The movie will cover what went down on the SS Pendleton after the tanker split in two in the middle of the storm, but during my visit to set back in November 2014, we focused primarily on the crew of the lifeboat that agreed to embark on what seemed like a suicide mission in order to rescue them. Chris Pine leads the film as Bernie Webber, the captain and driver of the CG36500, and he’s joined by novice engine man Andy Fitzgerald (Kyle Gallner), an inexperienced guy on lightship duty named Ervin Maske (John Magaro), and Richard Livesey (Ben Foster), the more seasoned member of the crew who wasn’t thrilled about risking his life with a bunch of third-stringers.
While on the Boston set, we got the chance to watch Pine, Foster and Magaro brave some serious wind and rain while the CG36500 rocked around on a gimbal, tour select sets and chat with Pine, Foster, Magaro, Gallner, Gillespie and producers Dorothy Aufiero and Jim Whittaker during roundtable interviews. Check out some of the highlights below:
Aufiero was pitched the project in a parking lot. She began, “I was looking at another project that actually is a book that Casey Sherman had done. I had been pitched this project and I was in a meeting to just meet the author. I determined it really wasn’t the story that I was interested in making.” She thought that was that but Sherman wasn’t letting her off the hook that easy. “I was saying my goodbyes and leaving the building and Casey started following me and he said, ‘Can I see you for a minute? Do you mind if I walk you out?’ And I said, ‘No, it’s alright.’ So we went to the parking lot and I was getting close to my car and he whipped out the book The Finest Hours and he said, ‘I have your next big thing.’” She laughed and recalled, “I’m looking at the cover and there’s this tanker sinking and I’m thinking, ‘This is not anything I’m remotely interested in.’ So I said that I’d look at it and he said, ‘I think that it’s Disney.’ So I drove home and later in the afternoon I was flipping through it and I really was completely blown away by the story.”
The Finest Hours actually is in Disney’s wheelhouse. Here’s how Foster put it; “This isn’t going to be Lone Survivor 2. I think it’s really brave and exciting that Disney’s doing it, but it also feels very much in their wheelhouse from way back when. It feels like a callback to a grander time of, in my opinion, of films that I feel more connected to, the 30s and 40s.” He added, “It’s more about a type of men who don’t go home and tell the town how great they are.”

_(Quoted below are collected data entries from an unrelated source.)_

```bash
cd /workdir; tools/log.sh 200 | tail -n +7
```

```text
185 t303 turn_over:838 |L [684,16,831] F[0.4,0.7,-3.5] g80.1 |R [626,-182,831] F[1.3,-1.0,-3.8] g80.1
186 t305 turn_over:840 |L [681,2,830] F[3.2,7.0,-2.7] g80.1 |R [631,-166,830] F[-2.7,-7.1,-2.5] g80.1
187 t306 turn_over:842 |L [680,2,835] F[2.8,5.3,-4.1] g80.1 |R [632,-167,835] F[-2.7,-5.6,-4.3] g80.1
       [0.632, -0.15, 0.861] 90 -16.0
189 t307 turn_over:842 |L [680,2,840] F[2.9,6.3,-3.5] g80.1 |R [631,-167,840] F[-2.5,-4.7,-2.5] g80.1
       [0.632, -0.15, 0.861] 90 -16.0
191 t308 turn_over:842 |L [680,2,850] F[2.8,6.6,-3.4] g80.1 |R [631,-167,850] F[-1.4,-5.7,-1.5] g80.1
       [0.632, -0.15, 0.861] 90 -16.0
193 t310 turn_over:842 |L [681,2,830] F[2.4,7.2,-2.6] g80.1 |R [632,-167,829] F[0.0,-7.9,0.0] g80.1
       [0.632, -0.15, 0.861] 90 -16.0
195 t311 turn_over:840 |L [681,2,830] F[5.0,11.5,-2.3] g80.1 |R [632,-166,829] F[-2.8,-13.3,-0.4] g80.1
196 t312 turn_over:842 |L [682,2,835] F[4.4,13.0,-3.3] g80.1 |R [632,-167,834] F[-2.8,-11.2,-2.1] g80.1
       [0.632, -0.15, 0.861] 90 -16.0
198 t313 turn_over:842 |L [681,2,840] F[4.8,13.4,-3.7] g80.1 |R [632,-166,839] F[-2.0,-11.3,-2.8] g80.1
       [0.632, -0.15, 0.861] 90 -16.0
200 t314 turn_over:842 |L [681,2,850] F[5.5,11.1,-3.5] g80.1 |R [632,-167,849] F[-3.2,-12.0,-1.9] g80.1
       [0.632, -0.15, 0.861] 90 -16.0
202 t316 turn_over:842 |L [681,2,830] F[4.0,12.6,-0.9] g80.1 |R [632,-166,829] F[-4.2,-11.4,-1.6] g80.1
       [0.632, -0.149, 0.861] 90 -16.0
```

The heroes of this story are actually the B team. Whitaker explained how the crew of the CG36500 came together; “The first boat goes down, so all of the A-team gets sent out. They’re the underdogs because they’re left over really and they’re the ones that are left behind, right? Because they were put in this position where they had to go out on what was effectively a suicide mission, not everybody really wanted to raise their hand. The ones that did were like Andy Fitzgerald who was a third class engineer man who only went because Mel Gouthro, who was ahead of him as an engineer man, was sick. So Andy ended up signing up and then Maske ended up walking through the door and he just said, ‘Hey, I’ll go too.’ And then Livesey was the third one and Livesey, who Ben Foster plays, was not all that happy about not being chosen on the first team. So he’s a pretty capable guy who is left to be chosen and put together with a group of guys who he knows are lesser in his rank and ability. And that also causes tension with Bernie.”
The simplicity of Bernie is what appealed most to Pine. He noted, “There’s a great recording of Bernie talking to an interviewer years and years ago about the rescue and I guess, above and beyond the heroism of it, you can kind of get the sense that he’s sick of retelling the story, you know? That, for him, this was his job, this was what he was supposed to do and just like anyone clocking in for a job, his task was going out and saving people, and a real sense that there was no glory in it for him or any need for self-aggrandizement. It was just very simple.” Gillespie also added, “Bernie’s really an unusual underdog. He’s one of those antiheroes, the reluctant guy, the last person you’d expect to be that fellow.”
Ervin Maske had no experience, but he went out on the lifeboat anyway. Magaro further explained, “He was a Coastguard guy. He was actually from Wisconsin so he wasn’t from New England. He just happened to be passing through that night in February. He was on lightship duty, which back then was basically like a lighthouse out on the water, before all the modern technology did away with that.” He continued, “So he was living in New York at the time with his wife, who he had just married, and he’s coming back from leave. He stopped by the Chatham Station. They told him to wait there during the storm and they needed someone else to go out there on the lifeboat and he volunteered. He went out there with them. He had no experience, he had never done it before, he really didn’t know what he was getting into, but he did his duty that night.”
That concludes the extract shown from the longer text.